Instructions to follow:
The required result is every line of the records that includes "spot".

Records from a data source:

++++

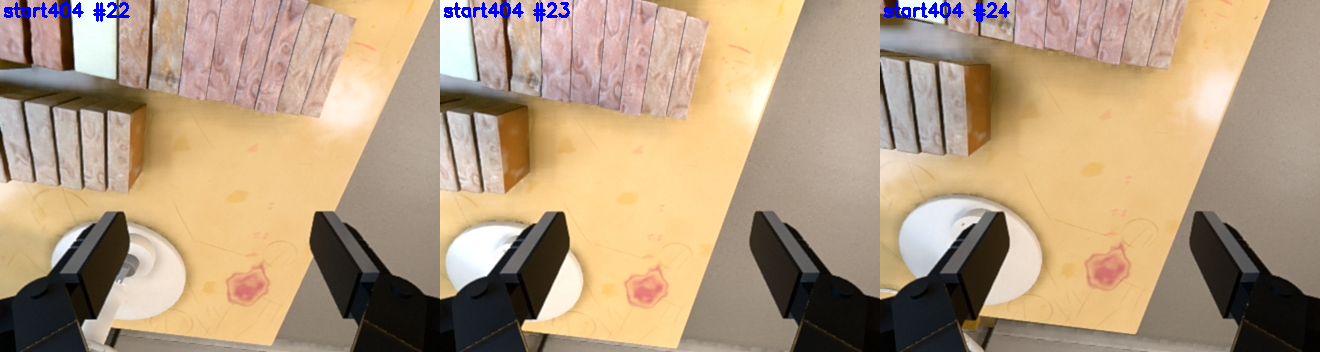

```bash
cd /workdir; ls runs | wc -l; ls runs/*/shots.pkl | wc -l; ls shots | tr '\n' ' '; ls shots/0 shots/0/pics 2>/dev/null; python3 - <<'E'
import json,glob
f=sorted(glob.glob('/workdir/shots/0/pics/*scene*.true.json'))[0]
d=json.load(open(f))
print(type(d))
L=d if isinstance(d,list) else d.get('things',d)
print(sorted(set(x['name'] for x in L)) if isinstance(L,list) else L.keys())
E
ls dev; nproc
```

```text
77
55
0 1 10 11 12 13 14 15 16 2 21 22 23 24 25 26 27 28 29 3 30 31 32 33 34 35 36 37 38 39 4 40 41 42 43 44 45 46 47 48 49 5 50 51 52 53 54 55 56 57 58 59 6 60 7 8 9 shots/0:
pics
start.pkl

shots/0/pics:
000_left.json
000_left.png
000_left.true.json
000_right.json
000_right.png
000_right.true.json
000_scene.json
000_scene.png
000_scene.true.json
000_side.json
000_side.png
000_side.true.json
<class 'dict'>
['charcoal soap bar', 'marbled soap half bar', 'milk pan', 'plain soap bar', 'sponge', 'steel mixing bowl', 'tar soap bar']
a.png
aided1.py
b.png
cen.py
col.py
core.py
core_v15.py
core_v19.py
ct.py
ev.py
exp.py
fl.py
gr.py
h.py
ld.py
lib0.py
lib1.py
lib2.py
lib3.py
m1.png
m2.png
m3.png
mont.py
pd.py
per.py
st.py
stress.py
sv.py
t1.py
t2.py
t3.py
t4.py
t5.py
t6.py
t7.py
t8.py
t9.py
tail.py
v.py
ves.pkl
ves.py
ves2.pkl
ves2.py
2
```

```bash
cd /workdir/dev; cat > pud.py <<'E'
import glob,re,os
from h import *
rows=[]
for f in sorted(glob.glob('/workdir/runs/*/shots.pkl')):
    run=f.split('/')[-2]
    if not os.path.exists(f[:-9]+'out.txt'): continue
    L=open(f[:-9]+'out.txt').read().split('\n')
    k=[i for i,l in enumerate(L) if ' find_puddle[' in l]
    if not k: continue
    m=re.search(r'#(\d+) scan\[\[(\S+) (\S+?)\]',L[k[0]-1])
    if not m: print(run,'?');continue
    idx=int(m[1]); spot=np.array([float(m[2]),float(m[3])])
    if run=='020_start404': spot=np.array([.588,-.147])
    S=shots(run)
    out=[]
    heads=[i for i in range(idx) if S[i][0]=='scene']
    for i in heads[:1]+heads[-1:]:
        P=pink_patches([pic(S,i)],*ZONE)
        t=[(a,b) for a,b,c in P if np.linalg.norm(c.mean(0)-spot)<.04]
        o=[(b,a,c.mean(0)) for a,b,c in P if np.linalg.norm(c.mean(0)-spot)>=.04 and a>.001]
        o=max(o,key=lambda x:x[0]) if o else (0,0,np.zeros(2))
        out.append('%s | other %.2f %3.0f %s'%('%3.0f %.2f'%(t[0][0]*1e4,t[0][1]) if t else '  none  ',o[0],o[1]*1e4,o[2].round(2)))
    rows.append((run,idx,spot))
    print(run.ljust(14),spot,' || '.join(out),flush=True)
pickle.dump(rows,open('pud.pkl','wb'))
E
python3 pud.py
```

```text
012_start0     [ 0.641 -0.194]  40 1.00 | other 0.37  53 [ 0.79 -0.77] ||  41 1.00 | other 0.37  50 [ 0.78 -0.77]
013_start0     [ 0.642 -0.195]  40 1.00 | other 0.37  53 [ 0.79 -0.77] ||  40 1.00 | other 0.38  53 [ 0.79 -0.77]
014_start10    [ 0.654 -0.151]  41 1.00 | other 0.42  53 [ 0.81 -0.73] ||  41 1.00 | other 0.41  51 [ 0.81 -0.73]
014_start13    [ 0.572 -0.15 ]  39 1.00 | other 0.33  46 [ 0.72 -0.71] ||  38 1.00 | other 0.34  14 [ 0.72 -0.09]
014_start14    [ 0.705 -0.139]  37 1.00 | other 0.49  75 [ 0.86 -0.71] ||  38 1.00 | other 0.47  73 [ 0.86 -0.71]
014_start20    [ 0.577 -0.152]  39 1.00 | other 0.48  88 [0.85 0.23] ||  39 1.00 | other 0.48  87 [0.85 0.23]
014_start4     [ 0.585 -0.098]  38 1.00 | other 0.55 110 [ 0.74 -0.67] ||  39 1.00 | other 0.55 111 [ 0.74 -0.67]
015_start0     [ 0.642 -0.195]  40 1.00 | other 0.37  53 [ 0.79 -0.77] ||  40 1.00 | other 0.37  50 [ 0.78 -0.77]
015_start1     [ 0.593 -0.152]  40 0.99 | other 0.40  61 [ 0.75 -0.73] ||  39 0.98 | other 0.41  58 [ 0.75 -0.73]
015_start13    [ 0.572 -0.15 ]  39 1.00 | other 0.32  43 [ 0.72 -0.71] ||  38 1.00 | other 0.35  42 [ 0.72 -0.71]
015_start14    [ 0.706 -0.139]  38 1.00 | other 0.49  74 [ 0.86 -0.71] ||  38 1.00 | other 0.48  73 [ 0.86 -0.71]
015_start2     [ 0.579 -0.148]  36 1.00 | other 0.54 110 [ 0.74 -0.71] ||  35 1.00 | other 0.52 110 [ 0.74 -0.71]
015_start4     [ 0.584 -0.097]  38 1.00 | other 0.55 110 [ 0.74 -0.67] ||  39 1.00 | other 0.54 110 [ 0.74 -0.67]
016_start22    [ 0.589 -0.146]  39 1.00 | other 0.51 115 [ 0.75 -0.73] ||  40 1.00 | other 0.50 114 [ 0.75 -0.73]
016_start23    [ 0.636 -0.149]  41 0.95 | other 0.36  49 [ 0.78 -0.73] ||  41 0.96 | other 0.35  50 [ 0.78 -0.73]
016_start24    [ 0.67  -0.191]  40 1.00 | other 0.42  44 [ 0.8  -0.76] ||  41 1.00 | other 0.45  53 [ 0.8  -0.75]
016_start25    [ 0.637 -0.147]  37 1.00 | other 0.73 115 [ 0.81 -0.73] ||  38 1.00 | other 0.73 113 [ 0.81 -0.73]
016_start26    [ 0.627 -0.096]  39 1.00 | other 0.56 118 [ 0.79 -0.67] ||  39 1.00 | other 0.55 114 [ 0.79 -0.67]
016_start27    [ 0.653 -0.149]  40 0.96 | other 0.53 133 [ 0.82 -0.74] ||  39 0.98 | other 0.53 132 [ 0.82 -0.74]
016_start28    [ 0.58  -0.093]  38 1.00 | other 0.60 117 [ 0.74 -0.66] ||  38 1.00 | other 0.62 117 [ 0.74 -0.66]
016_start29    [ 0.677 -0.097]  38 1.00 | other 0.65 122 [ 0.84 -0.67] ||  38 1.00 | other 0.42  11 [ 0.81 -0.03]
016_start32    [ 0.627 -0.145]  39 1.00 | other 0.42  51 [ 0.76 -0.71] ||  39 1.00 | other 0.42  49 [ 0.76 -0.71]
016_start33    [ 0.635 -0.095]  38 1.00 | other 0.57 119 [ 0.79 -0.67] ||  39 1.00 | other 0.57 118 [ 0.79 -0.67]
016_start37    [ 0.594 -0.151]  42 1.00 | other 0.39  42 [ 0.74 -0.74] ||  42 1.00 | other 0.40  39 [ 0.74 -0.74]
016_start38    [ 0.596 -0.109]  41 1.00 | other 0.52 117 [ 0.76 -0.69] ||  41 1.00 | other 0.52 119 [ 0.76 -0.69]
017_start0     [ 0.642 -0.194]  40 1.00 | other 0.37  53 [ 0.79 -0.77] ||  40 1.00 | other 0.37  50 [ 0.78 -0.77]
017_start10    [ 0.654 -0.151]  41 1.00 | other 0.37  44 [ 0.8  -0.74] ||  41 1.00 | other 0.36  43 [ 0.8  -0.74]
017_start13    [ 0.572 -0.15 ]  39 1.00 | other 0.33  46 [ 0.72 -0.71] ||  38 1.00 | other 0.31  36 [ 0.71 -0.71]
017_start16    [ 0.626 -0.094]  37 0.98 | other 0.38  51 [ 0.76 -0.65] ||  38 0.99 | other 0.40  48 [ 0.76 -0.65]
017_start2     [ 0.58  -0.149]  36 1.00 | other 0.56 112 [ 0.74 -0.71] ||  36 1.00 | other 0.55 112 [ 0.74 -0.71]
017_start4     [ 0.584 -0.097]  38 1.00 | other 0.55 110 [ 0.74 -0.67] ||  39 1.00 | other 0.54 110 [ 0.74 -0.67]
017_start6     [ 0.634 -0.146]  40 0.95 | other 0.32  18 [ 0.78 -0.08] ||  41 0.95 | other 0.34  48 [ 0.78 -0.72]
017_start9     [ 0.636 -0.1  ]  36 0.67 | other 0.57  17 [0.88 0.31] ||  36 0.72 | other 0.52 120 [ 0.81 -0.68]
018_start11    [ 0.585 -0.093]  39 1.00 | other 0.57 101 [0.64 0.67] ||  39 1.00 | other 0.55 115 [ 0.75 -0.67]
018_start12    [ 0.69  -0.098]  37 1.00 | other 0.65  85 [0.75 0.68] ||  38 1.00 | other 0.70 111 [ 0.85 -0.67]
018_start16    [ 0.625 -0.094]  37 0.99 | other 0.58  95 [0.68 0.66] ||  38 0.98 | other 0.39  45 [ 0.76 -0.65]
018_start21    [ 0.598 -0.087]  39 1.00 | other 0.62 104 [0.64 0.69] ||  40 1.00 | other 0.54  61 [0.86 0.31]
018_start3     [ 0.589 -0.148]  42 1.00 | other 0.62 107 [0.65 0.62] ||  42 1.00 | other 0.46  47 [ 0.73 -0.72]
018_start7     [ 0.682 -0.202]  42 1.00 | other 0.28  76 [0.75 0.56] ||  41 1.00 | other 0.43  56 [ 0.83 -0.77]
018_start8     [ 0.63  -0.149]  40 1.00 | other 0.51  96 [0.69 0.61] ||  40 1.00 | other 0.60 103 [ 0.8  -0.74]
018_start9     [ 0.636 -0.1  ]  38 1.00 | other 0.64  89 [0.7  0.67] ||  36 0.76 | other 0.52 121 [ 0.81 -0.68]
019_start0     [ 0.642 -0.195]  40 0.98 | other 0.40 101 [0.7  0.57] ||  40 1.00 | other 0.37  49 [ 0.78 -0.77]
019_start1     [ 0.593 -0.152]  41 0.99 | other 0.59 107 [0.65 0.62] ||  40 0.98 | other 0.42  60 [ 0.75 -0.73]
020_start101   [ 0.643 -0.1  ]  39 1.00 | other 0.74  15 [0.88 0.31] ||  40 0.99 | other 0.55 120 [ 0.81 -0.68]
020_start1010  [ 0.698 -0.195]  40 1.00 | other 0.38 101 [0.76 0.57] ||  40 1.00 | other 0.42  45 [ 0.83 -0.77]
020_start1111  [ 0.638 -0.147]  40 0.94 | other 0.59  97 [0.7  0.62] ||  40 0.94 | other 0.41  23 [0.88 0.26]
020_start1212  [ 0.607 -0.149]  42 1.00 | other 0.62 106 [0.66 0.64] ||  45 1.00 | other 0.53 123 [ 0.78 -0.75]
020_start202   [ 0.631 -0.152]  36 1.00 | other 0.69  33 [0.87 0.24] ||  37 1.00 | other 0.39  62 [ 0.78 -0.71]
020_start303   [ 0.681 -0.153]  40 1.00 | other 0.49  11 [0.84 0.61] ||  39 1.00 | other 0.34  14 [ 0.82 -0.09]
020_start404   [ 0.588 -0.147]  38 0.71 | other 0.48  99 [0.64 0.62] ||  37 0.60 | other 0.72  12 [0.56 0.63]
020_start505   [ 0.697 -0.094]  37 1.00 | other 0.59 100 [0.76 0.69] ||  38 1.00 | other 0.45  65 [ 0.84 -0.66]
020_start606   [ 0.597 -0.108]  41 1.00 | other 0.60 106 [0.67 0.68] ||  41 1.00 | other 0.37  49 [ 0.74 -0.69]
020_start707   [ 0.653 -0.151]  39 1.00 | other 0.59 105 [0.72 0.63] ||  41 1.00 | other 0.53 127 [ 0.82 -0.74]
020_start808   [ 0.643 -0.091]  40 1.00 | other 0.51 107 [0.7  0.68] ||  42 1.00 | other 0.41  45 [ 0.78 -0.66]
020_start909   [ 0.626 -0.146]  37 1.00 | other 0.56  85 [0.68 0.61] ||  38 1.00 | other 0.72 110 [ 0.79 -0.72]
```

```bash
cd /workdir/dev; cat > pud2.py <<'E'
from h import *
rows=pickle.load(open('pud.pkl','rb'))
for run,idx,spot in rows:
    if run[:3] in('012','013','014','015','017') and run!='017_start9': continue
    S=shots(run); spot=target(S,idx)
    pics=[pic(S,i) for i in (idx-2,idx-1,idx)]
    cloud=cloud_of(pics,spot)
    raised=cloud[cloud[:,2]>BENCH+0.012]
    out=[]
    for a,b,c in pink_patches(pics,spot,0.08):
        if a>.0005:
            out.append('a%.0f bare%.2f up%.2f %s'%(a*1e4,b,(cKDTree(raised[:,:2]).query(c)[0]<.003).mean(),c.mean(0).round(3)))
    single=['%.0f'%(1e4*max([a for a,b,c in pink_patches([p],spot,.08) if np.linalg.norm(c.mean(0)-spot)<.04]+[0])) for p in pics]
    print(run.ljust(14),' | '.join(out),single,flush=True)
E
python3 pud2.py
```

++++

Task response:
    idx=int(m[1]); spot=np.array([float(m[2]),float(m[3])])
    if run=='020_start404': spot=np.array([.588,-.147])
        t=[(a,b) for a,b,c in P if np.linalg.norm(c.mean(0)-spot)<.04]
        o=[(b,a,c.mean(0)) for a,b,c in P if np.linalg.norm(c.mean(0)-spot)>=.04 and a>.001]
    rows.append((run,idx,spot))
    print(run.ljust(14),spot,' || '.join(out),flush=True)
for run,idx,spot in rows:
    S=shots(run); spot=target(S,idx)
    cloud=cloud_of(pics,spot)
    for a,b,c in pink_patches(pics,spot,0.08):
    single=['%.0f'%(1e4*max([a for a,b,c in pink_patches([p],spot,.08) if np.linalg.norm(c.mean(0)-spot)<.04]+[0])) for p in pics]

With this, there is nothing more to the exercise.